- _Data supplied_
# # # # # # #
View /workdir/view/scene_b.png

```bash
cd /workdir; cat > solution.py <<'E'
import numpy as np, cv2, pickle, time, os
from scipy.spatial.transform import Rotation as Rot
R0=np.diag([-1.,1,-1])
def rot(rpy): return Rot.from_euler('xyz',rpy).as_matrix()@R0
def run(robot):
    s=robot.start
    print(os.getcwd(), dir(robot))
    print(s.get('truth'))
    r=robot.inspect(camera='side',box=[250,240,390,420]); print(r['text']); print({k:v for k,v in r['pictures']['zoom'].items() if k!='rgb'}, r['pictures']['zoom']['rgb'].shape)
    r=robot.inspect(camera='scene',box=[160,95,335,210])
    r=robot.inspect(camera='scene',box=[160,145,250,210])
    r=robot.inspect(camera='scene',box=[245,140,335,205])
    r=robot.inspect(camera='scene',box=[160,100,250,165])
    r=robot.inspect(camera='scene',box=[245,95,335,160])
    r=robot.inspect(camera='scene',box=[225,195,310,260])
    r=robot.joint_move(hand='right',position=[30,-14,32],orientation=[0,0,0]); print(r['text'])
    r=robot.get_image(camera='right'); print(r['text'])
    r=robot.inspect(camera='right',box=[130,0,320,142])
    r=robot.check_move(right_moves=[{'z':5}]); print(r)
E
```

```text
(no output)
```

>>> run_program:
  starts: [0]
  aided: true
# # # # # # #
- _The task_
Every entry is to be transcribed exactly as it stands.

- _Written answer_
View /workdir/view/scene_b.png

```bash
cd /workdir; cat > solution.py <<'E'
import numpy as np, cv2, pickle, time, os
from scipy.spatial.transform import Rotation as Rot
R0=np.diag([-1.,1,-1])
def rot(rpy): return Rot.from_euler('xyz',rpy).as_matrix()@R0
def run(robot):
    s=robot.start
    print(os.getcwd(), dir(robot))
    print(s.get('truth'))
    r=robot.inspect(camera='side',box=[250,240,390,420]); print(r['text']); print({k:v for k,v in r['pictures']['zoom'].items() if k!='rgb'}, r['pictures']['zoom']['rgb'].shape)
    r=robot.inspect(camera='scene',box=[160,95,335,210])
    r=robot.inspect(camera='scene',box=[160,145,250,210])
    r=robot.inspect(camera='scene',box=[245,140,335,205])
    r=robot.inspect(camera='scene',box=[160,100,250,165])
    r=robot.inspect(camera='scene',box=[245,95,335,160])
    r=robot.inspect(camera='scene',box=[225,195,310,260])
    r=robot.joint_move(hand='right',position=[30,-14,32],orientation=[0,0,0]); print(r['text'])
    r=robot.get_image(camera='right'); print(r['text'])
    r=robot.inspect(camera='right',box=[130,0,320,142])
    r=robot.check_move(right_moves=[{'z':5}]); print(r)
E
```

```text
(no output)
```

>>> run_program:
  starts: [0]
  aided: true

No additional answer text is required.